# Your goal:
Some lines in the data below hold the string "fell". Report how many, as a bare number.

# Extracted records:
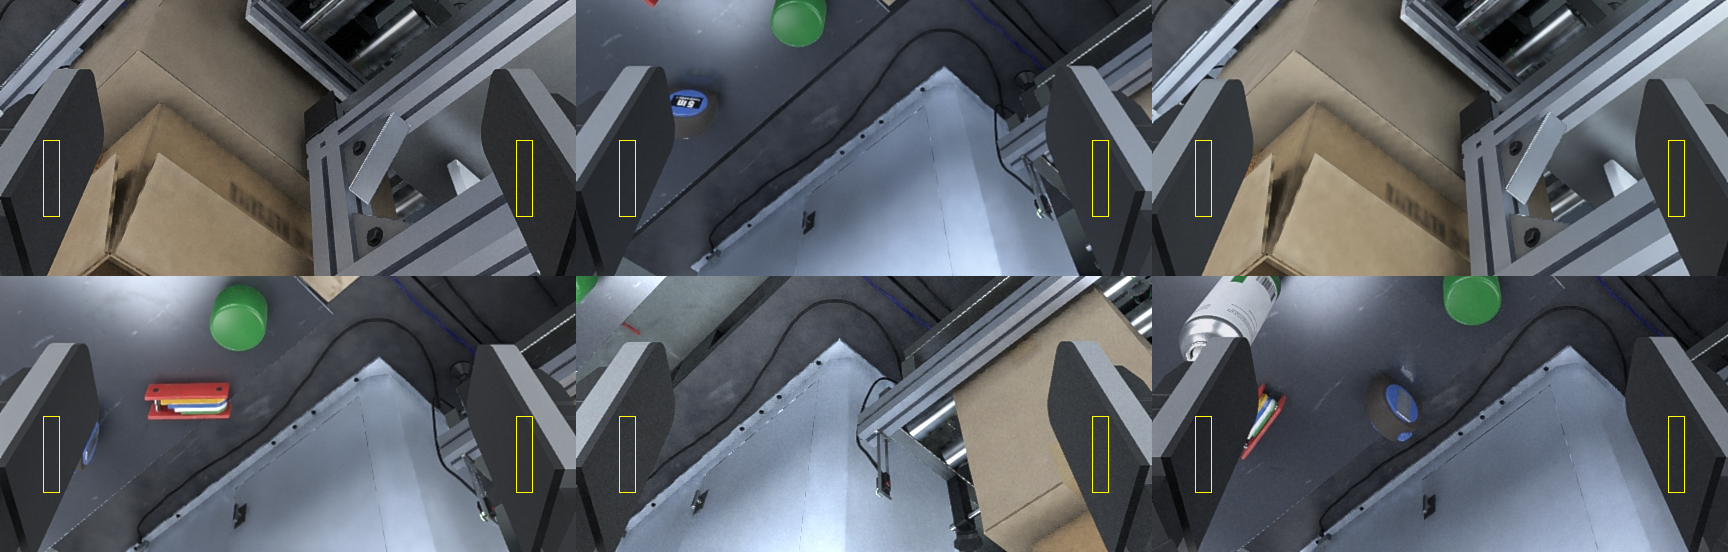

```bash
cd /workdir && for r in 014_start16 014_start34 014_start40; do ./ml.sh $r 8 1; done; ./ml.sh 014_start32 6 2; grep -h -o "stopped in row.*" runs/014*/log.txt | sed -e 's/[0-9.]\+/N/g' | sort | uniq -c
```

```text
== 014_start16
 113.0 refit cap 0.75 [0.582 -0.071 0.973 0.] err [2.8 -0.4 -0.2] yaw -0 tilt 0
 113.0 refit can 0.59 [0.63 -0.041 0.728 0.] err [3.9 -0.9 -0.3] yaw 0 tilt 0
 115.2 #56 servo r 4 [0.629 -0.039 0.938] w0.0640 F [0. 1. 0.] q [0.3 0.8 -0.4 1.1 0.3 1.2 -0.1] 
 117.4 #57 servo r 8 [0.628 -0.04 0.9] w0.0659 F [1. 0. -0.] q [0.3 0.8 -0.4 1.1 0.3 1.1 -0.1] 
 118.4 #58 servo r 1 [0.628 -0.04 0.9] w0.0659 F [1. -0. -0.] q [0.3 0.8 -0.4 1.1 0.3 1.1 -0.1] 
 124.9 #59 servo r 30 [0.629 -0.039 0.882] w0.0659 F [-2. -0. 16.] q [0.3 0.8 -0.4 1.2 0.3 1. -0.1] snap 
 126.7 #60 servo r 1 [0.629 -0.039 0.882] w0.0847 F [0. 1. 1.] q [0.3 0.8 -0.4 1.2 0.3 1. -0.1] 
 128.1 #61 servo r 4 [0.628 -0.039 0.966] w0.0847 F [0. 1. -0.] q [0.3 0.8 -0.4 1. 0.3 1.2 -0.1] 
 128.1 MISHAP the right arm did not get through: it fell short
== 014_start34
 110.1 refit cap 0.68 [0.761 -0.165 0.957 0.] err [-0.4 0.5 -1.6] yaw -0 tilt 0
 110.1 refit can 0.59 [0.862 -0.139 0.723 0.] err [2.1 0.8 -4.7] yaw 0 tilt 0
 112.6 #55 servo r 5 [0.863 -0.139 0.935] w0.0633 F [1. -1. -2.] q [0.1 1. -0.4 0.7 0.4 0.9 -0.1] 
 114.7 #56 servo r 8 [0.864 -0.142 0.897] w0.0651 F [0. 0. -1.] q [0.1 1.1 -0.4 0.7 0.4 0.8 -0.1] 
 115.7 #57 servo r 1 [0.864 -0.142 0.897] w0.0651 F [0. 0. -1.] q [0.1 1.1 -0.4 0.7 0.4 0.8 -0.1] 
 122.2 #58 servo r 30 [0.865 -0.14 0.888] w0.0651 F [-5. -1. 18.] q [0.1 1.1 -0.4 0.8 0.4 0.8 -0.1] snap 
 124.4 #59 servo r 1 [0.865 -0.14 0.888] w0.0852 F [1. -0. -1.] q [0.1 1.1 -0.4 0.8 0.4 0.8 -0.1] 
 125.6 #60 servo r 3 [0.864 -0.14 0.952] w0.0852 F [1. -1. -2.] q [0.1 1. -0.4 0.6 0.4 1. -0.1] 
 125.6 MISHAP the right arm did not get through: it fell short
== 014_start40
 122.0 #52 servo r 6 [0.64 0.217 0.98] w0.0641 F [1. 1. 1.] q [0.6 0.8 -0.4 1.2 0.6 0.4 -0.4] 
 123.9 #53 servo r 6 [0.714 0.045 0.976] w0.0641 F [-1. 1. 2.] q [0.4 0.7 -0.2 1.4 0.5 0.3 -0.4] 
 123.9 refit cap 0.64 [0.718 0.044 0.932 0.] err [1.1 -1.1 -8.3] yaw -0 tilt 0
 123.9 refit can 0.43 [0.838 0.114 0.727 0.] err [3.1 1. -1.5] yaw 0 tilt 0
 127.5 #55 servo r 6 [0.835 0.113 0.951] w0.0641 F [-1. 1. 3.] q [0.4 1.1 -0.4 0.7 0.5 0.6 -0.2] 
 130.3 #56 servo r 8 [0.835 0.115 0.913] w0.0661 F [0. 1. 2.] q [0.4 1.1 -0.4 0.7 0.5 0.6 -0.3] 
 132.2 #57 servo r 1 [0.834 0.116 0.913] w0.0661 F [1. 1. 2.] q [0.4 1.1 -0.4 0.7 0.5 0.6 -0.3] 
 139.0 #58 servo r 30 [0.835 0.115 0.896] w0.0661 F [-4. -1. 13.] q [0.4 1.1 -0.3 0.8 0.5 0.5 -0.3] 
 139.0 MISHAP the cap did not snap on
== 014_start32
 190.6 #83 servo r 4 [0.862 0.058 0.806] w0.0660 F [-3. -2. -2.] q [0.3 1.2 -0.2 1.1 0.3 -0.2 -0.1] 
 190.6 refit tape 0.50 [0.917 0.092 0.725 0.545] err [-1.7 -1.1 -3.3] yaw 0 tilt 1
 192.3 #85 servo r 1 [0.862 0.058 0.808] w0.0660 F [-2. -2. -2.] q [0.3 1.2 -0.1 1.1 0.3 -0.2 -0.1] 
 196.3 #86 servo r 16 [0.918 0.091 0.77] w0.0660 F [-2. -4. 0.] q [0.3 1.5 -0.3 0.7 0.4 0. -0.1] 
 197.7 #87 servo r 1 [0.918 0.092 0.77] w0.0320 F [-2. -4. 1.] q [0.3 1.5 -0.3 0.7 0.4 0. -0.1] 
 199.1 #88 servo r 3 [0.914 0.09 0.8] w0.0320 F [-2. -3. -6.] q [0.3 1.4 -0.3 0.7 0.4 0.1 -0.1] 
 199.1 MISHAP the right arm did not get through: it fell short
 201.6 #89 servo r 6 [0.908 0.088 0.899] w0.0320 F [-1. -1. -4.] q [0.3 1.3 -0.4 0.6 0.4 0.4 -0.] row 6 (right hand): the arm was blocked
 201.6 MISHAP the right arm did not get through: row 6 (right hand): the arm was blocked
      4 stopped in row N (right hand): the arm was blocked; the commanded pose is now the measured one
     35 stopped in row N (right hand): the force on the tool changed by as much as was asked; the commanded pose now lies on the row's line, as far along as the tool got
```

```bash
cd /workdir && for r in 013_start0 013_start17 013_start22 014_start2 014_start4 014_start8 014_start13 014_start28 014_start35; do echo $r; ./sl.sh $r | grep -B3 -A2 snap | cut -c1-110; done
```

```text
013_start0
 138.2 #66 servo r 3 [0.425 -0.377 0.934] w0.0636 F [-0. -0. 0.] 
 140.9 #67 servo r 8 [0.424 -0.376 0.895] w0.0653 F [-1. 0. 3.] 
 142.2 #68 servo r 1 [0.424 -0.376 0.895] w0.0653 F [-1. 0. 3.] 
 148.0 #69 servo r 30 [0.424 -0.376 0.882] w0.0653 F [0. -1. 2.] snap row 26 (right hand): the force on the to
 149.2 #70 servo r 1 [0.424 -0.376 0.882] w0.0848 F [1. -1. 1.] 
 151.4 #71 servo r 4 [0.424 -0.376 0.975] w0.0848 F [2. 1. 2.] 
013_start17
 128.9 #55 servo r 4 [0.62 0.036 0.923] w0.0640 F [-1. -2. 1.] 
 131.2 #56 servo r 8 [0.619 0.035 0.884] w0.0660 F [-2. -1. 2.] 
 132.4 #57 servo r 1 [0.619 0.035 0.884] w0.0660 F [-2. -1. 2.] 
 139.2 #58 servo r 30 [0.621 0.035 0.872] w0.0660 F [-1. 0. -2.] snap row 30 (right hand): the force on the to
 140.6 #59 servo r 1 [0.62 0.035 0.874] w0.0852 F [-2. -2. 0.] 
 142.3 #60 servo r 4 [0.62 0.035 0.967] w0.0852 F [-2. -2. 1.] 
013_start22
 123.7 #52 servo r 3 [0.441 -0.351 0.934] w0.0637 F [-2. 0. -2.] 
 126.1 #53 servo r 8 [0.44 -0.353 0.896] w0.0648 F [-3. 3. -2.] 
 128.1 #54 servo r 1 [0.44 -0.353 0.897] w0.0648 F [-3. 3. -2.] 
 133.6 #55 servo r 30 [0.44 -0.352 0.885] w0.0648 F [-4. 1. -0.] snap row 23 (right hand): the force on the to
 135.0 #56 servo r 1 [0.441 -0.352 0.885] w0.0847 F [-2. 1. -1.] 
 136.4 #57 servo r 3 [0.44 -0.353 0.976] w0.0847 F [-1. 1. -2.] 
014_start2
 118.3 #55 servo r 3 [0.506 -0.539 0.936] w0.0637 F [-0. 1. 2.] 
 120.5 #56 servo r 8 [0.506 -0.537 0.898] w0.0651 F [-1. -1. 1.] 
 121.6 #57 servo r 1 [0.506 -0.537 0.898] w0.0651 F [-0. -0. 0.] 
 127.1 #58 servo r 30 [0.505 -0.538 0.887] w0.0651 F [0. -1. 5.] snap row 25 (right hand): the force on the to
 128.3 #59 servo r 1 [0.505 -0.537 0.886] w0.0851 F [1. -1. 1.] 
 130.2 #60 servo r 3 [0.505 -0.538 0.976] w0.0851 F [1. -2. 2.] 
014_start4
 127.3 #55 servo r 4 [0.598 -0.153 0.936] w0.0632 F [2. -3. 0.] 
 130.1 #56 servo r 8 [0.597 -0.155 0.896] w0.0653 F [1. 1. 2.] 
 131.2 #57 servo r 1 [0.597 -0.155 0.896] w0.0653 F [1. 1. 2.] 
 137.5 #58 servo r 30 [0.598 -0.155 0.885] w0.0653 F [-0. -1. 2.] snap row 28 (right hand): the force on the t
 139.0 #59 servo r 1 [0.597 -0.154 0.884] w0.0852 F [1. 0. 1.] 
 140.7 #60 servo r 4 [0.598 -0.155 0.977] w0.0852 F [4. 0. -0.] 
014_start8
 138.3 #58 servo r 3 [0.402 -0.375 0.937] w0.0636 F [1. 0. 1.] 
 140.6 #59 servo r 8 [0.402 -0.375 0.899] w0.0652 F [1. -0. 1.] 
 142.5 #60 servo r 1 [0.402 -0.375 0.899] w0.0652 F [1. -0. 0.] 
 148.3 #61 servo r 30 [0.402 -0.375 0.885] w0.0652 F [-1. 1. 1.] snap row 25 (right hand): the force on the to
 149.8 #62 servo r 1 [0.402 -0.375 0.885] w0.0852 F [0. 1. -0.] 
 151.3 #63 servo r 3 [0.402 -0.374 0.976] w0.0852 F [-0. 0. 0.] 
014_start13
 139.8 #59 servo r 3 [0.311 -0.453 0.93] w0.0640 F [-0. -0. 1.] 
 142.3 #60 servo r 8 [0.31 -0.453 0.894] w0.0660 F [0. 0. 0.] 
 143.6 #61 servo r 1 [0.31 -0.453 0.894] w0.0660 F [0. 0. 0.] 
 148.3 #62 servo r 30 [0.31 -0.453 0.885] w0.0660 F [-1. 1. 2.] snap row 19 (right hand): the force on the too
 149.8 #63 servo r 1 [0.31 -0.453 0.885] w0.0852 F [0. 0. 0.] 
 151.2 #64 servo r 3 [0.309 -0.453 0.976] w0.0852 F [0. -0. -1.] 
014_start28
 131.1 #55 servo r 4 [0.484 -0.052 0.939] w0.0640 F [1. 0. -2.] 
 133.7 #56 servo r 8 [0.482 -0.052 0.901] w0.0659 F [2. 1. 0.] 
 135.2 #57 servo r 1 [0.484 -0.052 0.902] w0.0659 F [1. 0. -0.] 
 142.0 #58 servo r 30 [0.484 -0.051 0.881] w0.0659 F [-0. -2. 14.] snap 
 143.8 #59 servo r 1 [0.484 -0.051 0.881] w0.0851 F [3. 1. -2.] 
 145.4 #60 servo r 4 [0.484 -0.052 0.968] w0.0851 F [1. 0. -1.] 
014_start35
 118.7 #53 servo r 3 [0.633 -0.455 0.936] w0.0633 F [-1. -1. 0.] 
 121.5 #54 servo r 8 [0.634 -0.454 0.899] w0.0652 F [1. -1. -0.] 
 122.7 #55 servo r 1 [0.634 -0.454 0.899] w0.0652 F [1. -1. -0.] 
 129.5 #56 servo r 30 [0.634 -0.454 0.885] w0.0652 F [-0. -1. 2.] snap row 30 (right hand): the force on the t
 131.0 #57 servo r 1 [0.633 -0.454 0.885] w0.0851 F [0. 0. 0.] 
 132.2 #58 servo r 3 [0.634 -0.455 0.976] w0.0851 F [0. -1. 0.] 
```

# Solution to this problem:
3